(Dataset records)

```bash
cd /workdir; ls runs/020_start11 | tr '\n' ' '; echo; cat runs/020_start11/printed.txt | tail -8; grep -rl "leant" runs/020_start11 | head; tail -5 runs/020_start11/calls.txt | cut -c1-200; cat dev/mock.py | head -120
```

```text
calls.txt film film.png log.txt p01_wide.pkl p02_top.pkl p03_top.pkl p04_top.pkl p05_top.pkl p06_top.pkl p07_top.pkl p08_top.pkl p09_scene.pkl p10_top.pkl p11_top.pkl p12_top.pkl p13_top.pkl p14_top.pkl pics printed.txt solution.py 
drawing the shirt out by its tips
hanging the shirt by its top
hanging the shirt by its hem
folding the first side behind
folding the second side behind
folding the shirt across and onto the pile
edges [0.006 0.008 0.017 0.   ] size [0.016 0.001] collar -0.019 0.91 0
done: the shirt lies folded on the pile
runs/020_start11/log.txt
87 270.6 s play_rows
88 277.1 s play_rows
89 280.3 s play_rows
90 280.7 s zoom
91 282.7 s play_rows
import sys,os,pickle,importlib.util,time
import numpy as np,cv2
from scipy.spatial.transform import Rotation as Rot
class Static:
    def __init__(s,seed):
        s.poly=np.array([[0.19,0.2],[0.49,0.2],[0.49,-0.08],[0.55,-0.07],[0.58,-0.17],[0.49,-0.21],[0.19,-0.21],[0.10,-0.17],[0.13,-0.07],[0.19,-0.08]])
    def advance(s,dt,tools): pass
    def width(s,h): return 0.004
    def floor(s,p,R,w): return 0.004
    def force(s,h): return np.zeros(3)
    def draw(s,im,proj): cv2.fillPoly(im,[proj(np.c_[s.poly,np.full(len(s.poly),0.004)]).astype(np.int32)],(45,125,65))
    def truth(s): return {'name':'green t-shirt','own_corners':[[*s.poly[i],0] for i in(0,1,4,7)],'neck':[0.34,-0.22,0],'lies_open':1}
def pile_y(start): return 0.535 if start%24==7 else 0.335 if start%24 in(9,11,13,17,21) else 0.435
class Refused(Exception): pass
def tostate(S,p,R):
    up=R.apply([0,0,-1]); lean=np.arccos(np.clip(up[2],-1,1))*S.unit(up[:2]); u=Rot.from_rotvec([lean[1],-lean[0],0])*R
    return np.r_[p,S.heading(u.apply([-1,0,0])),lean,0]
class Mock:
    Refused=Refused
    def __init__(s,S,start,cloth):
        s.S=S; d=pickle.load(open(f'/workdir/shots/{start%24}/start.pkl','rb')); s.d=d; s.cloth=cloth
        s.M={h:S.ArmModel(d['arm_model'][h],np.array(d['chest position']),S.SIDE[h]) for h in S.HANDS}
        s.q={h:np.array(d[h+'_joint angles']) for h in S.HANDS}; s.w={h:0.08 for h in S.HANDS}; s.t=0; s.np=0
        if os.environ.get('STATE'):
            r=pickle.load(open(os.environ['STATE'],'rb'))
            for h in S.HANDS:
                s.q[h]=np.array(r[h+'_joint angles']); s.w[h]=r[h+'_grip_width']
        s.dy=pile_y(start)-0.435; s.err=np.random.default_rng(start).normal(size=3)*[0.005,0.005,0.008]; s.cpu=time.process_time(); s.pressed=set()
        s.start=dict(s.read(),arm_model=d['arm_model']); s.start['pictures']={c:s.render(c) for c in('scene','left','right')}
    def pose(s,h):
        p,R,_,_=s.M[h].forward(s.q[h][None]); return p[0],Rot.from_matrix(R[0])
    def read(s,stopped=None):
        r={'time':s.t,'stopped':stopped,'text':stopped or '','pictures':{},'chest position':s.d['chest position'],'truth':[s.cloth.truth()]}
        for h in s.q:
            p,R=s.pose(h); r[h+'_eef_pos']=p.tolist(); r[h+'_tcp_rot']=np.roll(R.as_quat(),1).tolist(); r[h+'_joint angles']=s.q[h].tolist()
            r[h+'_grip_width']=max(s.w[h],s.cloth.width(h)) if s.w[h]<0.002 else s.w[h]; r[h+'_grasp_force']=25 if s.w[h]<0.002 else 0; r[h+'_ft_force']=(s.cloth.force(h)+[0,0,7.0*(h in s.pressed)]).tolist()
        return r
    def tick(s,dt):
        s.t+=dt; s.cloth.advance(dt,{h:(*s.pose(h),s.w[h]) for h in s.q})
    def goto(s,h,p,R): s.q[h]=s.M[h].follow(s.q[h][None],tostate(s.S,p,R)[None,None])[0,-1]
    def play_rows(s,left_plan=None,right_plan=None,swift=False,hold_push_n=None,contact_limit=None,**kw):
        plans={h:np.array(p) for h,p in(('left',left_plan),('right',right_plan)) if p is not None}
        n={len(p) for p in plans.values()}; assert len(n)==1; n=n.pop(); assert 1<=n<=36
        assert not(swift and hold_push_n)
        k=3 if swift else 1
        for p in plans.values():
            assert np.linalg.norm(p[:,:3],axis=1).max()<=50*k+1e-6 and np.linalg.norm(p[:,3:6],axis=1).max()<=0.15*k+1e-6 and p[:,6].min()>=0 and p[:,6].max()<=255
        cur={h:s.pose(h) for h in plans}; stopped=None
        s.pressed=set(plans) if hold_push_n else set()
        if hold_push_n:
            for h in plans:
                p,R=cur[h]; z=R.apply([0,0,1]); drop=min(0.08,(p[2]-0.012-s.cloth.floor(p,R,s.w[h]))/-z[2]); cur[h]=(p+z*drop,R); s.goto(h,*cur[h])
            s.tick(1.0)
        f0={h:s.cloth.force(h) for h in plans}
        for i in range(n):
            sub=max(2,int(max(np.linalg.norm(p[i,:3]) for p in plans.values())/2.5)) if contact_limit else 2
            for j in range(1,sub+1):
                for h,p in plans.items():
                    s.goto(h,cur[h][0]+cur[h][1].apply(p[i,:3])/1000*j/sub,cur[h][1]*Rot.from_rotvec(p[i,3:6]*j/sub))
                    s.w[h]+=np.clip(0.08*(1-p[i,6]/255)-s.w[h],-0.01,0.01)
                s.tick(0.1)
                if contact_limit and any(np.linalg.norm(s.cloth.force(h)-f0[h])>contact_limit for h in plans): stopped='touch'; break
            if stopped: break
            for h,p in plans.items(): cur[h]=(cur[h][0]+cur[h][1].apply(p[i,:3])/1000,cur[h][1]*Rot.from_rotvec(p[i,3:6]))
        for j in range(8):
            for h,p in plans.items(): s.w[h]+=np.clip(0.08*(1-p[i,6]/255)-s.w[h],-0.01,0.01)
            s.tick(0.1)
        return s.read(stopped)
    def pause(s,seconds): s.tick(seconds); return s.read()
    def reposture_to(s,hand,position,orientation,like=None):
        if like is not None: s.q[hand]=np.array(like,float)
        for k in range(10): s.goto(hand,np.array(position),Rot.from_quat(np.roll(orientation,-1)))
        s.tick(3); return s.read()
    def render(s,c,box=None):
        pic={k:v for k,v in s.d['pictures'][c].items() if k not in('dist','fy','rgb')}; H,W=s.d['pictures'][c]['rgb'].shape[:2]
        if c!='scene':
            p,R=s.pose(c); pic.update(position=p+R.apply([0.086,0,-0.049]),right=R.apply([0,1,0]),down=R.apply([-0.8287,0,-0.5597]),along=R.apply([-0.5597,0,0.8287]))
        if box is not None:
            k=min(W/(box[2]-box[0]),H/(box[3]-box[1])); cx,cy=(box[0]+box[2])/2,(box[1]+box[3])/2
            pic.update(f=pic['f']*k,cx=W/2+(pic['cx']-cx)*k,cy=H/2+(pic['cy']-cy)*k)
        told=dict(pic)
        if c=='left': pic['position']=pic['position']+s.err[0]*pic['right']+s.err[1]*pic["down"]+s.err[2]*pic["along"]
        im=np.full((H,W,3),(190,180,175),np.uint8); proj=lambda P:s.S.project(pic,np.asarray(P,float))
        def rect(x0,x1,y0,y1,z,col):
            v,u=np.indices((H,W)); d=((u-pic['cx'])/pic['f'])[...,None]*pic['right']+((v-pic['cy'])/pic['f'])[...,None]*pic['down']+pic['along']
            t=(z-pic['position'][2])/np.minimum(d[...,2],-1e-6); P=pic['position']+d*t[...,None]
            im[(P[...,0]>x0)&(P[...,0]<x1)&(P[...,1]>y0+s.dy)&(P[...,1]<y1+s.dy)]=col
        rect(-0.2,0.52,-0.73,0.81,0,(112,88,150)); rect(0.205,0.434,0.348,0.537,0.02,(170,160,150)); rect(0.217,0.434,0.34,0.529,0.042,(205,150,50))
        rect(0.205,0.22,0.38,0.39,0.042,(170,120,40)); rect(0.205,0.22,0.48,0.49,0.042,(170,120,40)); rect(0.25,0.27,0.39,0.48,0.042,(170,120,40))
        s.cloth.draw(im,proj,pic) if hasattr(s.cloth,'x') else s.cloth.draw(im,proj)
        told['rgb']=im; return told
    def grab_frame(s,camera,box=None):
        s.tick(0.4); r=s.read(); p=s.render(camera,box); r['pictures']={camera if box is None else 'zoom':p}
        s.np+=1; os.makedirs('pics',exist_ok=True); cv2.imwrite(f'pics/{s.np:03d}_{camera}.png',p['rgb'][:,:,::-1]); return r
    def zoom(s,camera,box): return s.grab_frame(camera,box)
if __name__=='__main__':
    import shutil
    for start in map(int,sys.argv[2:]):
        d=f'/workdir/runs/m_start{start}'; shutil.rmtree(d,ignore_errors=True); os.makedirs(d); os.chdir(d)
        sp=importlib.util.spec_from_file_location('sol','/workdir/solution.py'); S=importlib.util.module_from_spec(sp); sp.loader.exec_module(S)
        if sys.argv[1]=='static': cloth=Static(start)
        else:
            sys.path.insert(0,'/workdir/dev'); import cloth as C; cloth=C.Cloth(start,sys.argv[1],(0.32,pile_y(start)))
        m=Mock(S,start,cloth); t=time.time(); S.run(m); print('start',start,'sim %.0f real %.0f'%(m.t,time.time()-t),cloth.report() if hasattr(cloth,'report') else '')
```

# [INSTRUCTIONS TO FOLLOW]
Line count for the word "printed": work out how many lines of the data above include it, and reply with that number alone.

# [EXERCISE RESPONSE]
2